Sunday 4 August 2013

Rachel Joyce - The Unlikely Pilgrimage of Harold Fry

Published: 2012


On first finishing this book, I decided initially that it wasn’t for me. Just not my sort of thing. It was only after a few weeks of reflection that it dawned on me: it’s much worse than that.

                I’ll get to my reasoning for that statement shortly. First, though, it seems only fair to mention some of the positive things people are saying about The Unlikely Pilgrimage of Harold Fry, Joyce’s first novel. The inner jacket is packed with phrases reminiscent of the reception to David Nicholls’ (similarly insubstantial) One Day. Praise like “this touching and charming novel which made me laugh and sob” (The Express), or “almost unbearably moving” (Sunday Times). Many members of my book group reported similarly, even if not without criticism.

                Gentle, stiff-upper-lip retiree Harold Fry lives with his wife Maureen in rural South-West England. Their marriage is past its sell by date, they’ve forgotten how to talk to each other, and there’s the omnipresent gloomy shadow of their relationship with their estranged (or so you’re led to believe) son. But one morning, a letter arrives from Queenie, a former colleague of Harold’s. They haven’t spoken for years, and now she’s terminally ill in a hospice in far-away Berwick-on-Tweed. Unable to find the words to respond at first, Harold eventually pens a suitably uncomfortable response and tells his wife he is going down the road to post it. But when he reaches the post box, he just keeps walking. And walking. And walking. 627 miles, in fact, all the way to the hospice in Berwick, convinced that, by demonstrating such willpower, Queenie will live.

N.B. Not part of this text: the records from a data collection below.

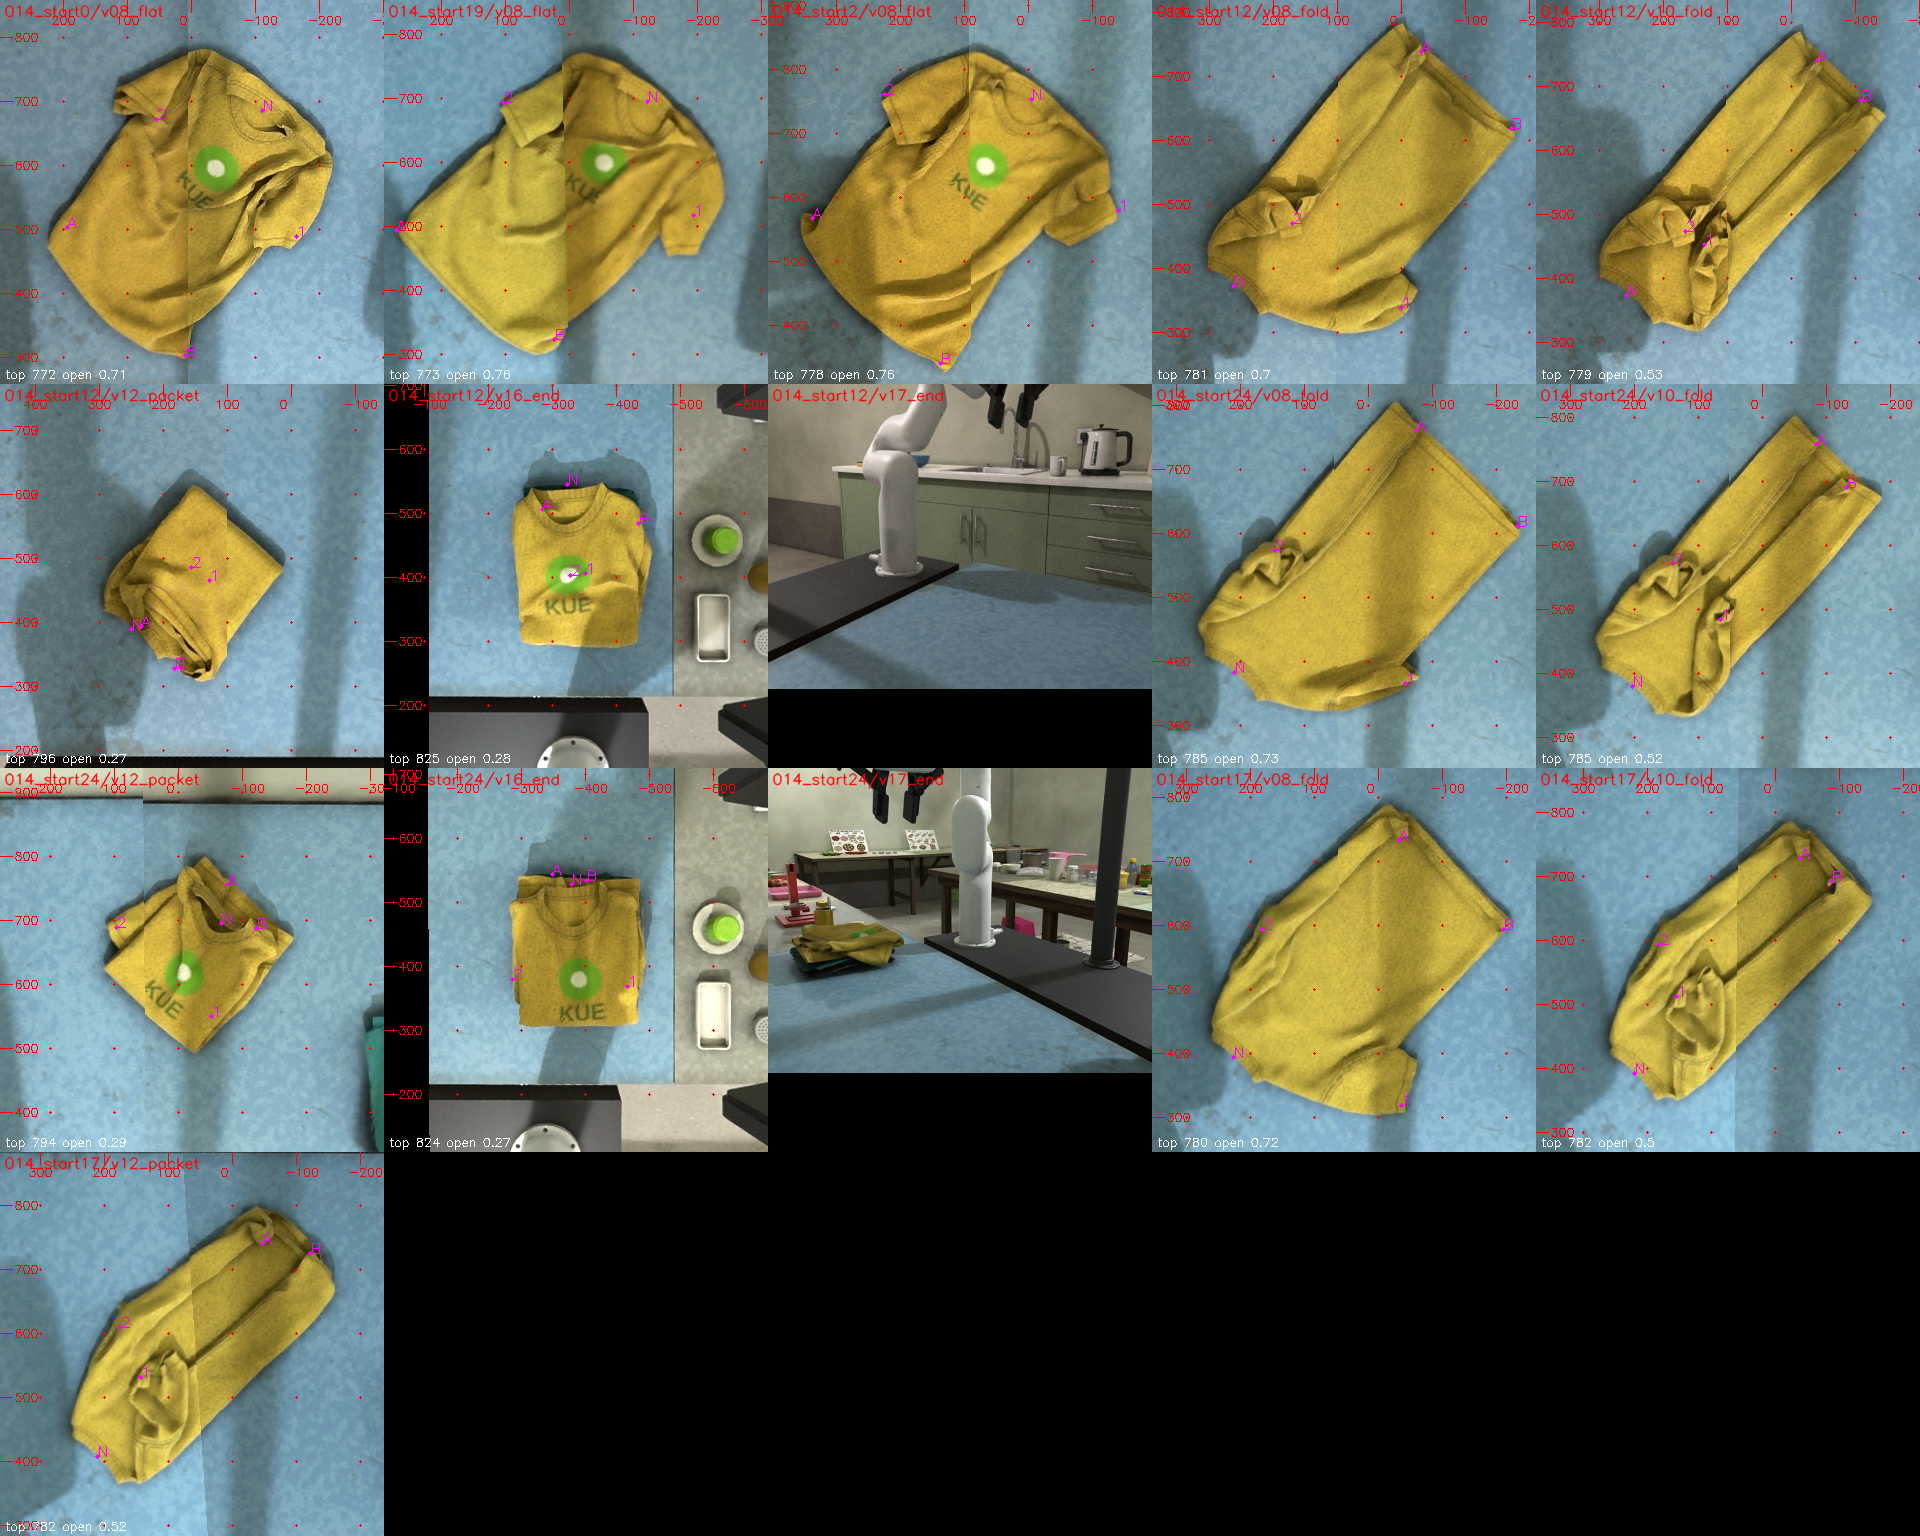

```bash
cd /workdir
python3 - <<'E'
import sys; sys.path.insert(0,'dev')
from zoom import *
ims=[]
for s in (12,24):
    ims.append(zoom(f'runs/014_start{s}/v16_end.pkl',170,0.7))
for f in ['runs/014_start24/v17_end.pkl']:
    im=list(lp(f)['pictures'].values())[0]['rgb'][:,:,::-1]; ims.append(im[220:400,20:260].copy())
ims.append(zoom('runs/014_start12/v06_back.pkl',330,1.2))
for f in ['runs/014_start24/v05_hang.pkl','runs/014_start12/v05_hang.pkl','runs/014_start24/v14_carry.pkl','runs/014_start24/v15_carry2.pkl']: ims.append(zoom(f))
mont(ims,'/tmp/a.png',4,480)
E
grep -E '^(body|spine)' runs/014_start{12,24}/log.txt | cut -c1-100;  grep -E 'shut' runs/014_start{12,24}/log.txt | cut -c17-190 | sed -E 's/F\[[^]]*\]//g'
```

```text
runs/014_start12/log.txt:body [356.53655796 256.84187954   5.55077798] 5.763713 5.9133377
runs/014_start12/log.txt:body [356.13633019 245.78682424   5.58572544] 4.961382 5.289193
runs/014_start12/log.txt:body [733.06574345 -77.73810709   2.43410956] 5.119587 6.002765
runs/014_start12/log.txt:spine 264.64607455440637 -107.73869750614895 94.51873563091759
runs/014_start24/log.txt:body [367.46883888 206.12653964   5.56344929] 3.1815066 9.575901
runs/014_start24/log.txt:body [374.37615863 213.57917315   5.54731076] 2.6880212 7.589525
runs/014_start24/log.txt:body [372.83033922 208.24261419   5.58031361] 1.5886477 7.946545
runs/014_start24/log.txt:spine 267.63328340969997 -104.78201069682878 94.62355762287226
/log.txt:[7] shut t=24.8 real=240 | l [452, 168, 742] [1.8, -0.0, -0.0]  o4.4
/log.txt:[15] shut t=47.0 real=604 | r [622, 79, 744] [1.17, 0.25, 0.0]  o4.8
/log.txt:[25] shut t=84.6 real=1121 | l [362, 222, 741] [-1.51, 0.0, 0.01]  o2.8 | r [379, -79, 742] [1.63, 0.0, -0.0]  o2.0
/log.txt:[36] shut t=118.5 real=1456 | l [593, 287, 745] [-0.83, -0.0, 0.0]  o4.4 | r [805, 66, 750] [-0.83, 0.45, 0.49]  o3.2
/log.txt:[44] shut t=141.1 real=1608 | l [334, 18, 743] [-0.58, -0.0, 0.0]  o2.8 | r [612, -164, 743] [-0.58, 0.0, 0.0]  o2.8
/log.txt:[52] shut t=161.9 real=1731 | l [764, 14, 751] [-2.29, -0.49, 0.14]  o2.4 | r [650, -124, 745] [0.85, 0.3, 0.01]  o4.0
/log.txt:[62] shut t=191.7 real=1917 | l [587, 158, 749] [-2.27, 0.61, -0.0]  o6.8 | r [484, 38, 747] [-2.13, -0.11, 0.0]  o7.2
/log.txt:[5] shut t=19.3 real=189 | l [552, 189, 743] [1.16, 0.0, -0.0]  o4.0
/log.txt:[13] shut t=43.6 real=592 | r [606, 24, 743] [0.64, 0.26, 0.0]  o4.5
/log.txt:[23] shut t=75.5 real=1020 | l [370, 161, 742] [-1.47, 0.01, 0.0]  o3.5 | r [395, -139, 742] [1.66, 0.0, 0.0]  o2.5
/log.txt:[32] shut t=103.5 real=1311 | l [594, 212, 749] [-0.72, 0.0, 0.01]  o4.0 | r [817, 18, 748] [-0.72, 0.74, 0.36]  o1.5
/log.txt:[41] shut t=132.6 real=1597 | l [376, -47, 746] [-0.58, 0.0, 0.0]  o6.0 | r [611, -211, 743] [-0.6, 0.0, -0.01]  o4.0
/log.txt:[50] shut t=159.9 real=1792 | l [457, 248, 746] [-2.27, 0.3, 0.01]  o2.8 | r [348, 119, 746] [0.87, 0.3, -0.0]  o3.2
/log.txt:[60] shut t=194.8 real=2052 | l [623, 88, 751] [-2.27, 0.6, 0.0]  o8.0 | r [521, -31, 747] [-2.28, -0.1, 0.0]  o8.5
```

                If all of this sounds a bit like a Radio Four afternoon play, that’s because it pretty much is: Joyce has written more than twenty of them, as well as other radio and TV work. Not to denigrate Radio Four’s plays; many of them are enjoyably original in concept, much as this novel is. Joyce’s astute understanding of the way people interact with each other in a variety of situations gives life to Harold’s journey.  Along the way, he meets some weird and wonderful characters. In a biting criticism of our celebrity-obsessed, 24-hour media culture, Harold eventually becomes a  cult figure himself, unwittingly collecting a group of hangers-on, other ‘pilgrims’ who want to be a part of his journey for their own reasons.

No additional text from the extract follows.